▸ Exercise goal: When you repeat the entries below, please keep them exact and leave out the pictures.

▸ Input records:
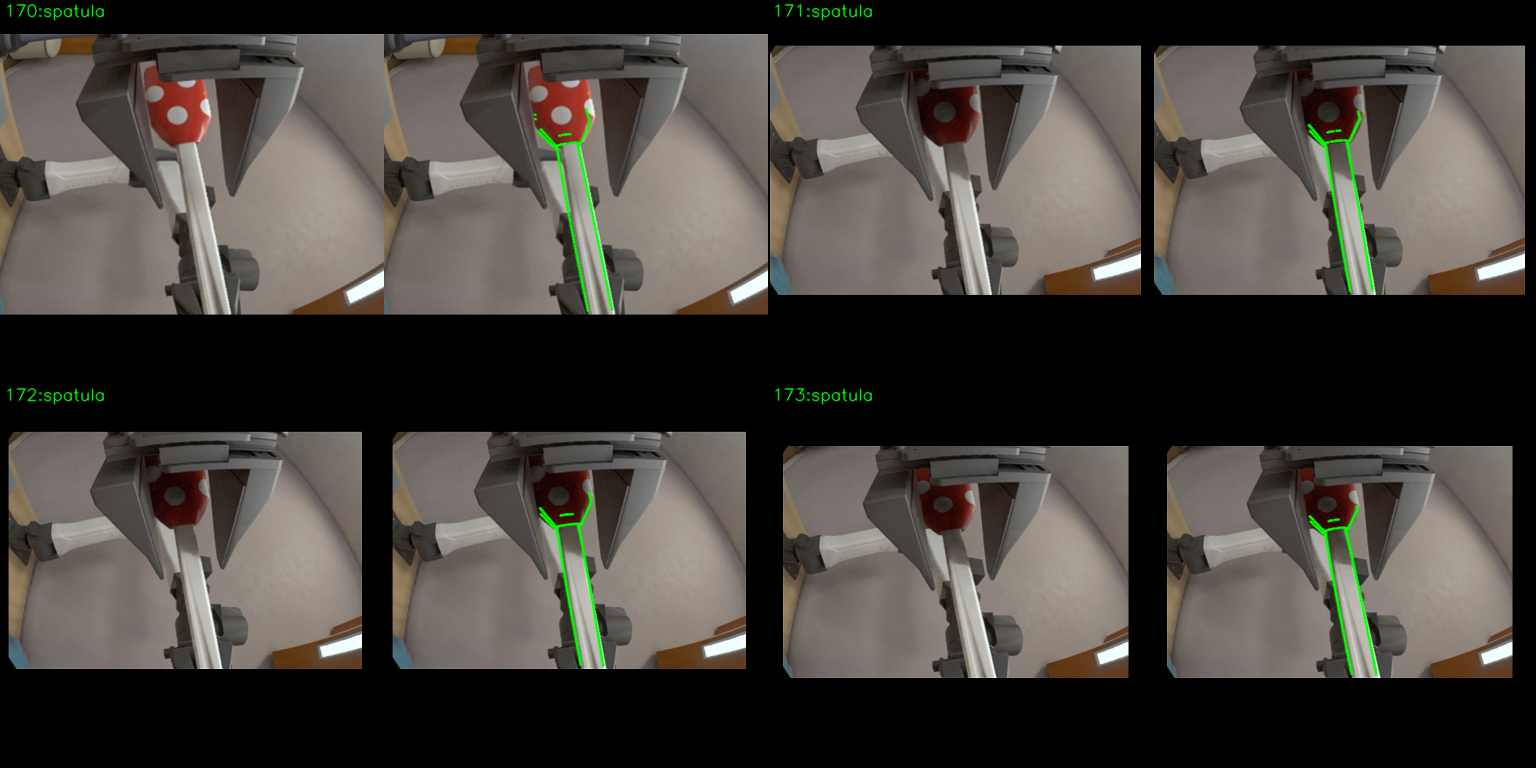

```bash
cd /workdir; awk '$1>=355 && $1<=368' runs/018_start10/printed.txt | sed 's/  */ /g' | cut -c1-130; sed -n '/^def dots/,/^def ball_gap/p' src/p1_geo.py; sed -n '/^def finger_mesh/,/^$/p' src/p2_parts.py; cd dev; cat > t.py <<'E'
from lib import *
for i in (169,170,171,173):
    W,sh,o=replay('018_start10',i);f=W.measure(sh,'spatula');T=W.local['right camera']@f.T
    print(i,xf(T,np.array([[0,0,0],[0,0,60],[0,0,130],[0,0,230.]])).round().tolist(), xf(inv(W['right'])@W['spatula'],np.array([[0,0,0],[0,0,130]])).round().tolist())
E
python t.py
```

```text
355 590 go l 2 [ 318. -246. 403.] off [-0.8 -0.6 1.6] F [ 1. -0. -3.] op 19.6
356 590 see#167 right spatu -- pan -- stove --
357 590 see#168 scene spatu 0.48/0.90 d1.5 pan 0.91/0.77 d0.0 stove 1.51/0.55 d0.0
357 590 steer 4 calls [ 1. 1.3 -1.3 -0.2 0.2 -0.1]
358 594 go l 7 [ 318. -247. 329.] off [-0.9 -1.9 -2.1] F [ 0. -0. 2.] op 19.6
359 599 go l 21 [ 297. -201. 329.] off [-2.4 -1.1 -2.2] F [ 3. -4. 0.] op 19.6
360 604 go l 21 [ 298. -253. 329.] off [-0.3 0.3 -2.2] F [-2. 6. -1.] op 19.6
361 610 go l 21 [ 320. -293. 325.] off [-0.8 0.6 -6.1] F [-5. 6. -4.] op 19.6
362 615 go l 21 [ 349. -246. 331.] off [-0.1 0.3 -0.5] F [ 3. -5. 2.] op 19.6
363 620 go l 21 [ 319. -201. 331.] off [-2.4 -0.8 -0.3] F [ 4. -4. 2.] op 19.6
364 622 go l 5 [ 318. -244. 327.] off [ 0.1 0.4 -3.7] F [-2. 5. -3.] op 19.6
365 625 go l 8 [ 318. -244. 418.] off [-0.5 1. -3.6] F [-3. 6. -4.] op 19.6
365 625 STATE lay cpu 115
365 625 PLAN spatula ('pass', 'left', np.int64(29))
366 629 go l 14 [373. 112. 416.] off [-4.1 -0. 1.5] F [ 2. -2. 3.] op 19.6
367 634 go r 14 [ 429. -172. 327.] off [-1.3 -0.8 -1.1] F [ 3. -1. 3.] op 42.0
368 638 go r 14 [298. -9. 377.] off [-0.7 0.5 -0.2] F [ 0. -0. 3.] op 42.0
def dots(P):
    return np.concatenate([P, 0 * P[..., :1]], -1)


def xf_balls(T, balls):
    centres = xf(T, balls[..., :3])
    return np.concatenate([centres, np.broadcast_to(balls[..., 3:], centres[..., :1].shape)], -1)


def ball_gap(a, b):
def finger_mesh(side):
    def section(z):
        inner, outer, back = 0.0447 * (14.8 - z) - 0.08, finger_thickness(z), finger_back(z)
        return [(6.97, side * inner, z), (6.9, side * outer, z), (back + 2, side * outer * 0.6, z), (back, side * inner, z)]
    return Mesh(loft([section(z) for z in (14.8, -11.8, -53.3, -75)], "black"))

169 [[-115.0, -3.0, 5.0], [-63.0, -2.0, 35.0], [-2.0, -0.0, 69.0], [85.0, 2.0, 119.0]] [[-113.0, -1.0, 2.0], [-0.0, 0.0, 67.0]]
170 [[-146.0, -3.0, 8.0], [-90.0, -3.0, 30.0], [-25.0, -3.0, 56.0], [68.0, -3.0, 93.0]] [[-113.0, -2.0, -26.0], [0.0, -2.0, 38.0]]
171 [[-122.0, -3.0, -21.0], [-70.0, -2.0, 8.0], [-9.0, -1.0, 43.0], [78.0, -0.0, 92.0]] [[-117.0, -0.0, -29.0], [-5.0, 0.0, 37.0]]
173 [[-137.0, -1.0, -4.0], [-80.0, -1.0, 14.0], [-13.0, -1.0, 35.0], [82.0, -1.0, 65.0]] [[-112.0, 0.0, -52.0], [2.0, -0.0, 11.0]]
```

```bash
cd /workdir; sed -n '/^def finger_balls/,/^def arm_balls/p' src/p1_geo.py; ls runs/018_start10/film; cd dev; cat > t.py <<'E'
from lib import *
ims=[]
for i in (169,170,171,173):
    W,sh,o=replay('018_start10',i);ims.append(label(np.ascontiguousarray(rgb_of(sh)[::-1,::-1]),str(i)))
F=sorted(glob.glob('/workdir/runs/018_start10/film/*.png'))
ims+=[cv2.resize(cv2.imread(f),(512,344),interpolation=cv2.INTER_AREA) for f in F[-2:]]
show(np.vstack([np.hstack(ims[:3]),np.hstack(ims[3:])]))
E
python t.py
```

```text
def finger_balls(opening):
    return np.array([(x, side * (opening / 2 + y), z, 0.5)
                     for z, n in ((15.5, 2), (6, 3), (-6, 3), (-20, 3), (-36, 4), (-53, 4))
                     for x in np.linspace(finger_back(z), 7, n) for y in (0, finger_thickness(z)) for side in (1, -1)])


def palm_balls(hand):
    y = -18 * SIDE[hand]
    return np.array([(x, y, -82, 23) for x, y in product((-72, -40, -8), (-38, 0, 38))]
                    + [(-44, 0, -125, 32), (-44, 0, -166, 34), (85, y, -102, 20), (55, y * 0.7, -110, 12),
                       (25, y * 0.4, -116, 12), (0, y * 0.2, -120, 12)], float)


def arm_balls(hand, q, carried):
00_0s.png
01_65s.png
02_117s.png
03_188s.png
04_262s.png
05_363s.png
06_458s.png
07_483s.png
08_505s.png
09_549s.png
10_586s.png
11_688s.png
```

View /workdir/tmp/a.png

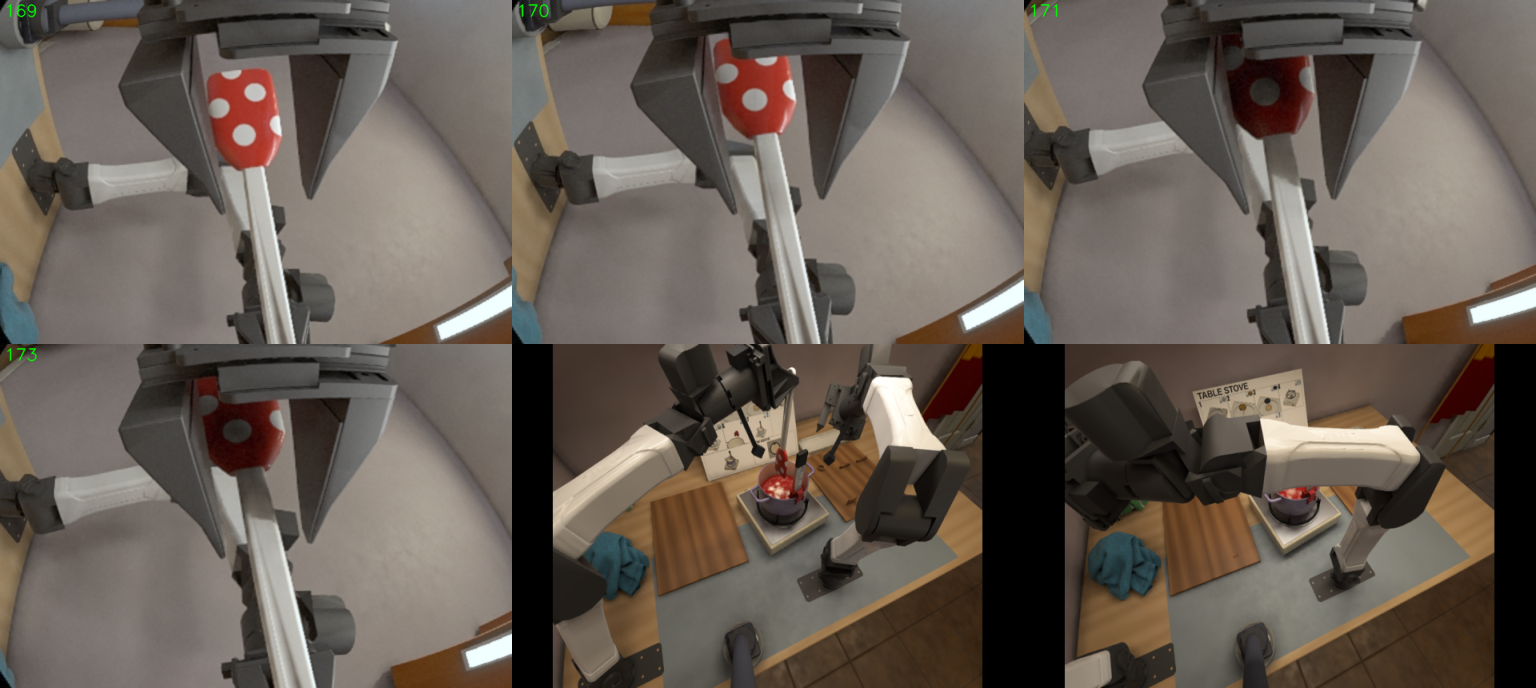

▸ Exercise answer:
```bash
cd /workdir; awk '$1>=355 && $1<=368' runs/018_start10/printed.txt | sed 's/  */ /g' | cut -c1-130; sed -n '/^def dots/,/^def ball_gap/p' src/p1_geo.py; sed -n '/^def finger_mesh/,/^$/p' src/p2_parts.py; cd dev; cat > t.py <<'E'
from lib import *
for i in (169,170,171,173):
    W,sh,o=replay('018_start10',i);f=W.measure(sh,'spatula');T=W.local['right camera']@f.T
    print(i,xf(T,np.array([[0,0,0],[0,0,60],[0,0,130],[0,0,230.]])).round().tolist(), xf(inv(W['right'])@W['spatula'],np.array([[0,0,0],[0,0,130]])).round().tolist())
E
python t.py
```

```text
355 590 go l 2 [ 318. -246. 403.] off [-0.8 -0.6 1.6] F [ 1. -0. -3.] op 19.6
356 590 see#167 right spatu -- pan -- stove --
357 590 see#168 scene spatu 0.48/0.90 d1.5 pan 0.91/0.77 d0.0 stove 1.51/0.55 d0.0
357 590 steer 4 calls [ 1. 1.3 -1.3 -0.2 0.2 -0.1]
358 594 go l 7 [ 318. -247. 329.] off [-0.9 -1.9 -2.1] F [ 0. -0. 2.] op 19.6
359 599 go l 21 [ 297. -201. 329.] off [-2.4 -1.1 -2.2] F [ 3. -4. 0.] op 19.6
360 604 go l 21 [ 298. -253. 329.] off [-0.3 0.3 -2.2] F [-2. 6. -1.] op 19.6
361 610 go l 21 [ 320. -293. 325.] off [-0.8 0.6 -6.1] F [-5. 6. -4.] op 19.6
362 615 go l 21 [ 349. -246. 331.] off [-0.1 0.3 -0.5] F [ 3. -5. 2.] op 19.6
363 620 go l 21 [ 319. -201. 331.] off [-2.4 -0.8 -0.3] F [ 4. -4. 2.] op 19.6
364 622 go l 5 [ 318. -244. 327.] off [ 0.1 0.4 -3.7] F [-2. 5. -3.] op 19.6
365 625 go l 8 [ 318. -244. 418.] off [-0.5 1. -3.6] F [-3. 6. -4.] op 19.6
365 625 STATE lay cpu 115
365 625 PLAN spatula ('pass', 'left', np.int64(29))
366 629 go l 14 [373. 112. 416.] off [-4.1 -0. 1.5] F [ 2. -2. 3.] op 19.6
367 634 go r 14 [ 429. -172. 327.] off [-1.3 -0.8 -1.1] F [ 3. -1. 3.] op 42.0
368 638 go r 14 [298. -9. 377.] off [-0.7 0.5 -0.2] F [ 0. -0. 3.] op 42.0
def dots(P):
    return np.concatenate([P, 0 * P[..., :1]], -1)


def xf_balls(T, balls):
    centres = xf(T, balls[..., :3])
    return np.concatenate([centres, np.broadcast_to(balls[..., 3:], centres[..., :1].shape)], -1)


def ball_gap(a, b):
def finger_mesh(side):
    def section(z):
        inner, outer, back = 0.0447 * (14.8 - z) - 0.08, finger_thickness(z), finger_back(z)
        return [(6.97, side * inner, z), (6.9, side * outer, z), (back + 2, side * outer * 0.6, z), (back, side * inner, z)]
    return Mesh(loft([section(z) for z in (14.8, -11.8, -53.3, -75)], "black"))

169 [[-115.0, -3.0, 5.0], [-63.0, -2.0, 35.0], [-2.0, -0.0, 69.0], [85.0, 2.0, 119.0]] [[-113.0, -1.0, 2.0], [-0.0, 0.0, 67.0]]
170 [[-146.0, -3.0, 8.0], [-90.0, -3.0, 30.0], [-25.0, -3.0, 56.0], [68.0, -3.0, 93.0]] [[-113.0, -2.0, -26.0], [0.0, -2.0, 38.0]]
171 [[-122.0, -3.0, -21.0], [-70.0, -2.0, 8.0], [-9.0, -1.0, 43.0], [78.0, -0.0, 92.0]] [[-117.0, -0.0, -29.0], [-5.0, 0.0, 37.0]]
173 [[-137.0, -1.0, -4.0], [-80.0, -1.0, 14.0], [-13.0, -1.0, 35.0], [82.0, -1.0, 65.0]] [[-112.0, 0.0, -52.0], [2.0, -0.0, 11.0]]
```

```bash
cd /workdir; sed -n '/^def finger_balls/,/^def arm_balls/p' src/p1_geo.py; ls runs/018_start10/film; cd dev; cat > t.py <<'E'
from lib import *
ims=[]
for i in (169,170,171,173):
    W,sh,o=replay('018_start10',i);ims.append(label(np.ascontiguousarray(rgb_of(sh)[::-1,::-1]),str(i)))
F=sorted(glob.glob('/workdir/runs/018_start10/film/*.png'))
ims+=[cv2.resize(cv2.imread(f),(512,344),interpolation=cv2.INTER_AREA) for f in F[-2:]]
show(np.vstack([np.hstack(ims[:3]),np.hstack(ims[3:])]))
E
python t.py
```

```text
def finger_balls(opening):
    return np.array([(x, side * (opening / 2 + y), z, 0.5)
                     for z, n in ((15.5, 2), (6, 3), (-6, 3), (-20, 3), (-36, 4), (-53, 4))
                     for x in np.linspace(finger_back(z), 7, n) for y in (0, finger_thickness(z)) for side in (1, -1)])


def palm_balls(hand):
    y = -18 * SIDE[hand]
    return np.array([(x, y, -82, 23) for x, y in product((-72, -40, -8), (-38, 0, 38))]
                    + [(-44, 0, -125, 32), (-44, 0, -166, 34), (85, y, -102, 20), (55, y * 0.7, -110, 12),
                       (25, y * 0.4, -116, 12), (0, y * 0.2, -120, 12)], float)


def arm_balls(hand, q, carried):
00_0s.png
01_65s.png
02_117s.png
03_188s.png
04_262s.png
05_363s.png
06_458s.png
07_483s.png
08_505s.png
09_549s.png
10_586s.png
11_688s.png
```

View /workdir/tmp/a.png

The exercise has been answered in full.